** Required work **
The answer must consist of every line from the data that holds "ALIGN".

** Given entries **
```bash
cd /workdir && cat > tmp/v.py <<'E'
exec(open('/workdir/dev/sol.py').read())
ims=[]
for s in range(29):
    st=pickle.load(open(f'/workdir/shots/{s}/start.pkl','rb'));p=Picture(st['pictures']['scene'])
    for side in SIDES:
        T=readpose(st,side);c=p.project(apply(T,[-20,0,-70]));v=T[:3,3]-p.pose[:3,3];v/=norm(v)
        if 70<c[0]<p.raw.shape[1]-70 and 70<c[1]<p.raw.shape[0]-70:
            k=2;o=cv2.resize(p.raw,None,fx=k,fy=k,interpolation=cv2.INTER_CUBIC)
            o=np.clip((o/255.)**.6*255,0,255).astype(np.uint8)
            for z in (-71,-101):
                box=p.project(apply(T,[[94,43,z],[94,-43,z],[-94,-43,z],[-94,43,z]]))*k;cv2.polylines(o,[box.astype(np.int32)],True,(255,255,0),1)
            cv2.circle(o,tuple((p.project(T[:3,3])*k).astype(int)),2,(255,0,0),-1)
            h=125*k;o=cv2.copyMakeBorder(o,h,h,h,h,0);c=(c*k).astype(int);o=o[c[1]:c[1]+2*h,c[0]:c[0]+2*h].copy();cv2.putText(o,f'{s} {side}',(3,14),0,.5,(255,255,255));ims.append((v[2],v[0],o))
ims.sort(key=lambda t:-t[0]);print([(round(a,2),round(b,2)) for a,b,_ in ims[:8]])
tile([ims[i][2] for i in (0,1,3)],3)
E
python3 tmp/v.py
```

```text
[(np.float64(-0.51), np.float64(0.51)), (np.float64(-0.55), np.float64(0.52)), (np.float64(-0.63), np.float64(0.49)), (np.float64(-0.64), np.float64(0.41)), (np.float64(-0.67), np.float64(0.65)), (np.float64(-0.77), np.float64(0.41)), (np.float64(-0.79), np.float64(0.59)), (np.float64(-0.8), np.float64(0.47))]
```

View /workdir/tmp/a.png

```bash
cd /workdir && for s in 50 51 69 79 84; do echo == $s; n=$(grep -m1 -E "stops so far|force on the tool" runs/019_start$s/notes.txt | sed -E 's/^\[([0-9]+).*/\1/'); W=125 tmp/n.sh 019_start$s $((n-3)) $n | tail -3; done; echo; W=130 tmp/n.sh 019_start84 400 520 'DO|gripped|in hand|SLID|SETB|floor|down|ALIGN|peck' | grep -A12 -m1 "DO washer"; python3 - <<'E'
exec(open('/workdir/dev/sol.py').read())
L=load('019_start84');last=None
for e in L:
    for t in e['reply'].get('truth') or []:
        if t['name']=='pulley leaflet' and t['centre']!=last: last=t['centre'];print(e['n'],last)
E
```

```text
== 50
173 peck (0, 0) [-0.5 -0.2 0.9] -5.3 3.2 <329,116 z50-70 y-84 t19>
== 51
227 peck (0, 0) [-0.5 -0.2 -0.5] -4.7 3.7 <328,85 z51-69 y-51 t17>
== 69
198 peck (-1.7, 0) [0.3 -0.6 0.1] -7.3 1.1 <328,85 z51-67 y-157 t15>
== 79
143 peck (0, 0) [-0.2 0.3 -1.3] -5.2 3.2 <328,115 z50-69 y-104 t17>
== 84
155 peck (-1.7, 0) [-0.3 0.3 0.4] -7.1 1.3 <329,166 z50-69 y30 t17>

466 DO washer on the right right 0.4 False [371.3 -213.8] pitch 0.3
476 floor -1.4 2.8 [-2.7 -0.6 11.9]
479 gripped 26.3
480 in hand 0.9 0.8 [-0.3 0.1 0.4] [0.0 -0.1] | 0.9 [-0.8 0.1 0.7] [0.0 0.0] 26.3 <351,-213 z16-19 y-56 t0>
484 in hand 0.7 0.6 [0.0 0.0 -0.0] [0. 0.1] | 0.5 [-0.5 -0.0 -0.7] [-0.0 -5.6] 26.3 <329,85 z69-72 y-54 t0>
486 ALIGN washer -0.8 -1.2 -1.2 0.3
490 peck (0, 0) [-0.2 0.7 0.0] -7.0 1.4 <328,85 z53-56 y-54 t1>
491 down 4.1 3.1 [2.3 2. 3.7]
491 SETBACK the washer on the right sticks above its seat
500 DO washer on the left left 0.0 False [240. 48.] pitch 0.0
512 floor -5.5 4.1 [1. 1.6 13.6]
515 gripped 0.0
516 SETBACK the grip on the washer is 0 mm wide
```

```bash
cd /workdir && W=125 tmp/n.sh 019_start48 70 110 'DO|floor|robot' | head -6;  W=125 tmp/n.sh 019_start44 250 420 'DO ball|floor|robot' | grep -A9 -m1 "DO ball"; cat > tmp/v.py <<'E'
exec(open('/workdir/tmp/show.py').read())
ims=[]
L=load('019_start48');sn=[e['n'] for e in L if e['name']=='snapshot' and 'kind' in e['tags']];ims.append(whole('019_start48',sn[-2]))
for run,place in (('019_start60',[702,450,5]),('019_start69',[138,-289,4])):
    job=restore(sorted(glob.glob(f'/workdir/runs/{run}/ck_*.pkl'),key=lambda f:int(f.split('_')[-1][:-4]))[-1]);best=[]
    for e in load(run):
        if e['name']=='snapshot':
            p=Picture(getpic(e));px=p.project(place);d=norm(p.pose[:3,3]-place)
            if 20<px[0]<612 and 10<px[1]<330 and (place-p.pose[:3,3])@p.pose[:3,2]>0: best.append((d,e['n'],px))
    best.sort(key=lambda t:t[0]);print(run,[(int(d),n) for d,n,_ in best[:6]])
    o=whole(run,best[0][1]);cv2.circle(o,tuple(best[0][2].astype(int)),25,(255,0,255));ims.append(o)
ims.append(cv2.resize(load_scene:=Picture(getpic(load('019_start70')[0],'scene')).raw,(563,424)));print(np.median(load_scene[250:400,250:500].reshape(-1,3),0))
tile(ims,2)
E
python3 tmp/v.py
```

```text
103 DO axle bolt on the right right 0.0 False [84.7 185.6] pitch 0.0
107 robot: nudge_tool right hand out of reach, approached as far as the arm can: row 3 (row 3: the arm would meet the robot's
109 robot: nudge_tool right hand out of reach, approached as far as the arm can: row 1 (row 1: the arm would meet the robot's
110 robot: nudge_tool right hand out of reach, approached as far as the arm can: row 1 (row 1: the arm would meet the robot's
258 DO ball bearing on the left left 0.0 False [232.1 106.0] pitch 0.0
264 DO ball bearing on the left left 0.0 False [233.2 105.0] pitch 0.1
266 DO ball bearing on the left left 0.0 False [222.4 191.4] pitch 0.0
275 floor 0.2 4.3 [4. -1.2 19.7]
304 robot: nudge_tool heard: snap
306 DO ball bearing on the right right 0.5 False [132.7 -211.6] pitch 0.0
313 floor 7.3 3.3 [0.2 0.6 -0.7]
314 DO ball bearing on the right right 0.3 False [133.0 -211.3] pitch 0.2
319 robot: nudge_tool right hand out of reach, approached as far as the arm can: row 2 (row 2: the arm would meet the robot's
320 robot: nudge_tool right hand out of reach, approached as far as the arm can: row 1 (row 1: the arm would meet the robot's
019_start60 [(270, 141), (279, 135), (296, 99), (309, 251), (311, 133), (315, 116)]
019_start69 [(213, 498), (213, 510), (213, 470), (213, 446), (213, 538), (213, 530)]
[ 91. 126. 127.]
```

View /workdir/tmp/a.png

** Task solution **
cd /workdir && for s in 50 51 69 79 84; do echo == $s; n=$(grep -m1 -E "stops so far|force on the tool" runs/019_start$s/notes.txt | sed -E 's/^\[([0-9]+).*/\1/'); W=125 tmp/n.sh 019_start$s $((n-3)) $n | tail -3; done; echo; W=130 tmp/n.sh 019_start84 400 520 'DO|gripped|in hand|SLID|SETB|floor|down|ALIGN|peck' | grep -A12 -m1 "DO washer"; python3 - <<'E'
486 ALIGN washer -0.8 -1.2 -1.2 0.3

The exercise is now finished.